Zwei Autoren auf der Suche nach Superlativen in der Stadt

Originell war die Idee des Verlags, das Buch „Berlin XXL – eine Stadt im Superlativ“ am Donnerstag im teuersten Hotelzimmer Berlins vorzustellen, der Präsidentensuite im Adlon. Da, wo Michael Jackson sein Kind aus dem Fenster gehalten hatte. Der Verlag ließ an die eingeladenen Journalisten das Taschenbuch verteilen, das neben 110 anderen Superlativen auch über das teuerste Hotelzimmer Berlins schreibt.

Ein Butler schenkte Wasser und Saft aus. Die Presseleute versanken in den Sesseln, ließen staunend oder auch etwas missbilligend die Blicke schweifen, dachten an Michael Jackson oder George W. Bush, die hier saßen. Der VizeHoteldirektor war gekommen, wurde gleich nach dem Zimmerpreis gefragt. „ 7500 bis 7700 Euro die Nacht inklusive Butler und Limousine.“ Zur Auslastung sagte der Direktor, sie könnte besser sein, aber die Zeiten seien nicht so gut für Luxus.

Zum Glück gaben sich die Autoren Steffen Damm und Kai Ulrich Harnisch zu erkennen, sonst wäre der Anlass fast vergessen worden. Ein Panoptikum der Berliner Extreme hätten sie beschrieben, die Berliner Großmannsucht ein wenig auf die Schippe genommen. Die Journalisten blätterten und lasen, dass Berlin vieles in XXL, in Übergröße hat: die größten Parkhäuser am Potsdamer Platz, die meisten Nobelpreisträger, die meisten Sozialhilfe-Empfänger, die höchsten Schulden, mit dem Titania-Palast das älteste Kino, die „weltweit größte Ansammlung von Türken außerhalb der Türkei“, weshalb auch die Hochhauspassage am Kottbusser Tor schon „Checkpoint Ali“ genannt werde.

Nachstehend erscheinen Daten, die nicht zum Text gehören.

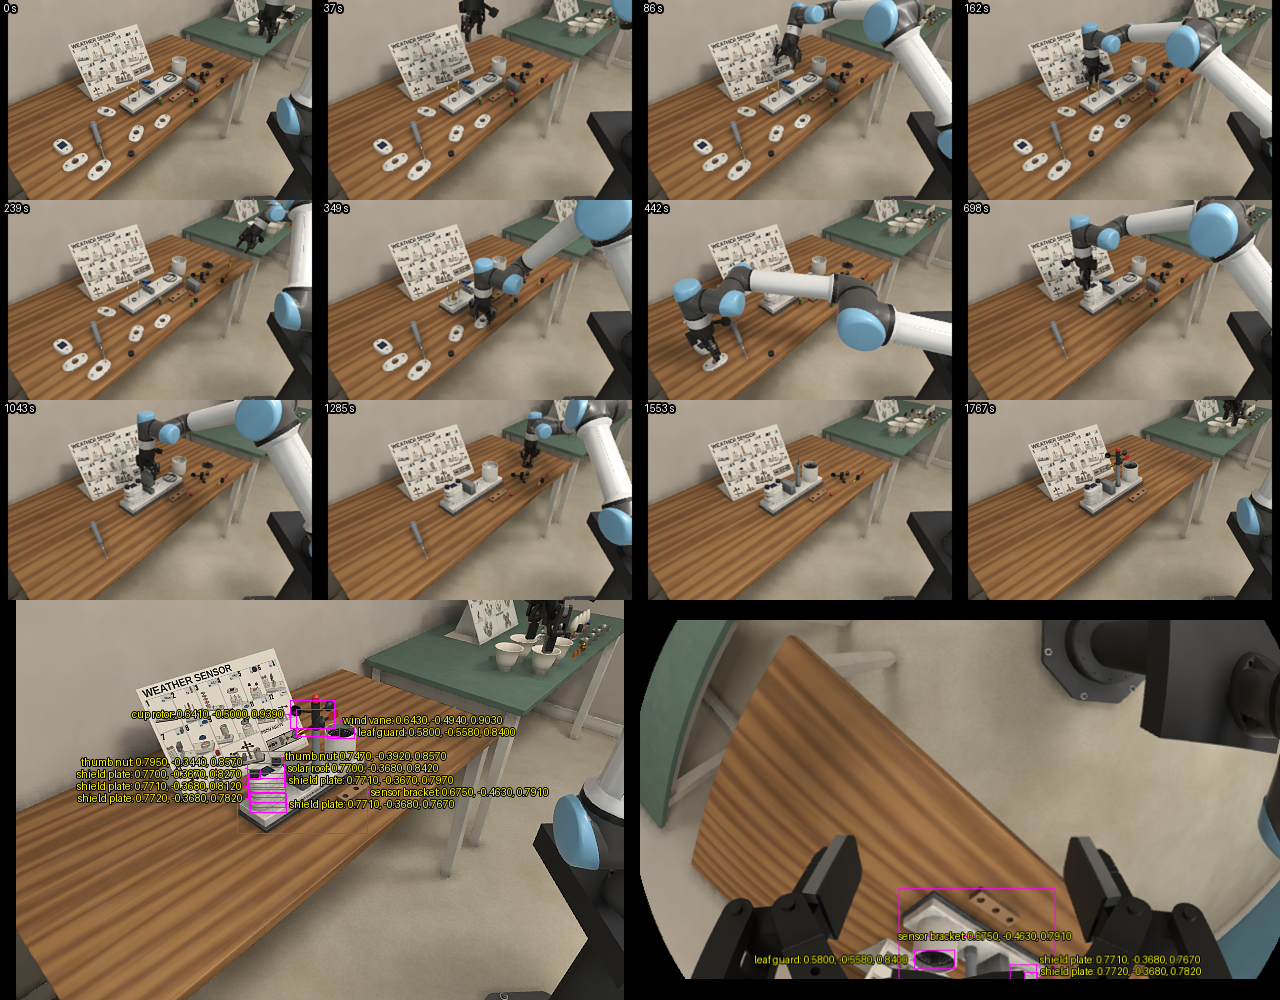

Gewürdigt wurden die hohen Treptowers und die tiefen Tegeler Brunnen, die „Protzkeule“ Fernsehturm als höchstes Gebäude Deutschlands, der 11. Juli 1959 mit 38,1 Grad als heißester Berliner Tag und Tasmania 1900 mit 31 sieglosen Fußballbundesliga-Spielen hintereinander als erfolglosester Berliner Verein. Die Fasanenstraße sei noch immer die teuerste Straße der Stadt, und das teuerste Sechs-Gänge-Menu könne man im Lorenz Adlon für 235 Euro bestellen, pro Person, versteht sich.

„Wer will das alles wissen?“, seien die Autoren schon gefragt worden, hieß es in einem Anflug von Selbstkritik. Schon war die Veranstaltung vorbei, jemand fragte noch nach dem angekündigten Überraschungsgast und erfuhr, dass es der Butler war. C.v.L.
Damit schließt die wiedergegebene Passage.